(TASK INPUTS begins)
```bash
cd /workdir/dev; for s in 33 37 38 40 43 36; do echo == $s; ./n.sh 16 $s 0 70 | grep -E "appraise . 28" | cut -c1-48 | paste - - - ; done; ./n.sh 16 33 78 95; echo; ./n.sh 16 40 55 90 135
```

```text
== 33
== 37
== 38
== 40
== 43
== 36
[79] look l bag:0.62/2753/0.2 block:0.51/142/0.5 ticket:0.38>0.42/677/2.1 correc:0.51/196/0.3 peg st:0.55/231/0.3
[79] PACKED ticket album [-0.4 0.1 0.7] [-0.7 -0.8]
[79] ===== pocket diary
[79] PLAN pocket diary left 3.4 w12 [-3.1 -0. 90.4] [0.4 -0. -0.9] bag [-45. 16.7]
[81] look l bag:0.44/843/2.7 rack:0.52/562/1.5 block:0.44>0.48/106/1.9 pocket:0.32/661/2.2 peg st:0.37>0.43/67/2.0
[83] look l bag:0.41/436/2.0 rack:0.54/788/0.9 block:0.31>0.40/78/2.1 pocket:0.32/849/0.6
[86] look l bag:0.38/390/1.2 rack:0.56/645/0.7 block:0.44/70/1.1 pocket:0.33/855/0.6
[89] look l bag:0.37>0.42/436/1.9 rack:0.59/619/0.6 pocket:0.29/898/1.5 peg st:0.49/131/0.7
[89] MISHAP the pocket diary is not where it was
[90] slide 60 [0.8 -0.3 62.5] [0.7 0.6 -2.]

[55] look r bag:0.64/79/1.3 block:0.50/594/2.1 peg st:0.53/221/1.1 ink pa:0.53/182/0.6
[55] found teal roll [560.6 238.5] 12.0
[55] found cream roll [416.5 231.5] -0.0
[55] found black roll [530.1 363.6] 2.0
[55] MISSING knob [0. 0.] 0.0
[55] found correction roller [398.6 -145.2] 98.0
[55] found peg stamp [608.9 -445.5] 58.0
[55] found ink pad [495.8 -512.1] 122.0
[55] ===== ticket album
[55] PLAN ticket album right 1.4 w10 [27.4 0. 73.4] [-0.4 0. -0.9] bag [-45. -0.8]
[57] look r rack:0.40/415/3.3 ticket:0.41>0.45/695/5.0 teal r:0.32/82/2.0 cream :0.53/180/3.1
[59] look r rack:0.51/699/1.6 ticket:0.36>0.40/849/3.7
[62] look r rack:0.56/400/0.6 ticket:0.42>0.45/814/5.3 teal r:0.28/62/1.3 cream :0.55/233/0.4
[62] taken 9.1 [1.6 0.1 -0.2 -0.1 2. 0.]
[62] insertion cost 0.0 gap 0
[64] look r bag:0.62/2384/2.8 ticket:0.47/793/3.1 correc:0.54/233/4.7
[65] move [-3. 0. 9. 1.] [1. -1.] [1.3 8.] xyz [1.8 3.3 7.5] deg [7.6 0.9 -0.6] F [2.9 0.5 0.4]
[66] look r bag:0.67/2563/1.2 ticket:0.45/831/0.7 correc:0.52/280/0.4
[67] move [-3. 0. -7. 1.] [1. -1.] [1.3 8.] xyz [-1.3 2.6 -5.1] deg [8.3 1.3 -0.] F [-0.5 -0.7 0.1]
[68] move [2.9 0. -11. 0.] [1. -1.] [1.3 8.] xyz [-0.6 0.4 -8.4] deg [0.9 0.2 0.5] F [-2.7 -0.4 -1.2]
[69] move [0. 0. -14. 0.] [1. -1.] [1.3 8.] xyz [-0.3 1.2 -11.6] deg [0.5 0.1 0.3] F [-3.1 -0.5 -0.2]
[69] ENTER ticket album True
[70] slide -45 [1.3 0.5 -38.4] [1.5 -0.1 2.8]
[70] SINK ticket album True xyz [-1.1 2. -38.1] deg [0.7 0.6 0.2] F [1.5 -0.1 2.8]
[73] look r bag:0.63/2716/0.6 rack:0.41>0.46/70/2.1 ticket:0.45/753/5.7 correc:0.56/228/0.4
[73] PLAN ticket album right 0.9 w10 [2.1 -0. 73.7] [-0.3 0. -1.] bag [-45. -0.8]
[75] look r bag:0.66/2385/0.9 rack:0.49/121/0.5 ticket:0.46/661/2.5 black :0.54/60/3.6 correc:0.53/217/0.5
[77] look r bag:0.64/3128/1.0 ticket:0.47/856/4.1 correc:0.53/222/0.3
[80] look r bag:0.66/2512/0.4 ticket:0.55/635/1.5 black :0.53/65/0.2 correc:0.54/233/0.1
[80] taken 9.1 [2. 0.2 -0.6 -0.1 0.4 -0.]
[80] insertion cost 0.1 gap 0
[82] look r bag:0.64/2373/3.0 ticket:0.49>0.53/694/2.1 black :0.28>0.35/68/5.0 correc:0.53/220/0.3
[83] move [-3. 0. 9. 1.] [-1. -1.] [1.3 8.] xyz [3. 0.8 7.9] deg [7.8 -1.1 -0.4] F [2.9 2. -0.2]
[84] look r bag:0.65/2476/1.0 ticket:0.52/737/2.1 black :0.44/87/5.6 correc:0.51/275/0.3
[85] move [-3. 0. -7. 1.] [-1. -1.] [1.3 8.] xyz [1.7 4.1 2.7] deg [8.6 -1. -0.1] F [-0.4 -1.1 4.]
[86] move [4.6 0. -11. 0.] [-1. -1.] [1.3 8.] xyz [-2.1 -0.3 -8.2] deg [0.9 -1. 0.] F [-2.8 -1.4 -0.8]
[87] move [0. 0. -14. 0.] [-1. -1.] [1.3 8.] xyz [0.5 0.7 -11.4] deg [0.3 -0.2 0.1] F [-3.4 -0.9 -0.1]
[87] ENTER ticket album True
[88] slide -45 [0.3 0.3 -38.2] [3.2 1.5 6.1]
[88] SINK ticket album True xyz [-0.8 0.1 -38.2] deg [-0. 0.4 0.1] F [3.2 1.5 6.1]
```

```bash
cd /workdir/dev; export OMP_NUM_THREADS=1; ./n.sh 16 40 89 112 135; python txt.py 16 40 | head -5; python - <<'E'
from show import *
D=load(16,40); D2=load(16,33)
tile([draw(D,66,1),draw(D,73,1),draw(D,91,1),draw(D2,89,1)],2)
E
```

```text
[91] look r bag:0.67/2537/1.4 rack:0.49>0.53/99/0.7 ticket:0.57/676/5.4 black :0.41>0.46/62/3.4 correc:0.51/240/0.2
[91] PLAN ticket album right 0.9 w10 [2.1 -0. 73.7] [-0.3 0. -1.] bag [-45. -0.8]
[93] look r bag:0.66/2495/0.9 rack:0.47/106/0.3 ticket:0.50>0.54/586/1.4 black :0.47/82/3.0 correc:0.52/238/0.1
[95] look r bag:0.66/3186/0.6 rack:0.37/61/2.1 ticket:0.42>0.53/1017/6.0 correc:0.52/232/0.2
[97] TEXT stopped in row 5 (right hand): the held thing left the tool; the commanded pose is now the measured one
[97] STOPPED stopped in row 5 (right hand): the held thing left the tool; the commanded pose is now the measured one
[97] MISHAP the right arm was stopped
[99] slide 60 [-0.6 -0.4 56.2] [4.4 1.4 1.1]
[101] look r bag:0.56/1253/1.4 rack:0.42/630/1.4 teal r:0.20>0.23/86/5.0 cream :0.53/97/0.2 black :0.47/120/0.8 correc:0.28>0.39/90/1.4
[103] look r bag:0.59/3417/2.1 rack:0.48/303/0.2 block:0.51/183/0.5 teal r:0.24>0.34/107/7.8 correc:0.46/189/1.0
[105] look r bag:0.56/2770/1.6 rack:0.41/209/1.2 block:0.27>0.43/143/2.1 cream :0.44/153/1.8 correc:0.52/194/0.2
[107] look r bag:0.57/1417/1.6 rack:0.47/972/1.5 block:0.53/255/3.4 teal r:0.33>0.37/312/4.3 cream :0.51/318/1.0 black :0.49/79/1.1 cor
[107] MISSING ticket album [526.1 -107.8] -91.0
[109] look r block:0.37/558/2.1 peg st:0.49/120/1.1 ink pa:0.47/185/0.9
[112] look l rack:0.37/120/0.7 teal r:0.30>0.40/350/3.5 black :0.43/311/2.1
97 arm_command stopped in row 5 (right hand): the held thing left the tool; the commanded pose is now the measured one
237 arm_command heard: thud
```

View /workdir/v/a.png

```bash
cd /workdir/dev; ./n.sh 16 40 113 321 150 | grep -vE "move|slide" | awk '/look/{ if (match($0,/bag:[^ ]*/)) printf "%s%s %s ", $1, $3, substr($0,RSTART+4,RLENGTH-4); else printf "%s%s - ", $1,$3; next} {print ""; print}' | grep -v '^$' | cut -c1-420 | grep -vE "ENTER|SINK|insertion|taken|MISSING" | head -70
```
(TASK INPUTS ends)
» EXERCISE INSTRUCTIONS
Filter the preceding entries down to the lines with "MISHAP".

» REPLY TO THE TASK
[89] MISHAP the pocket diary is not where it was
[97] MISHAP the right arm was stopped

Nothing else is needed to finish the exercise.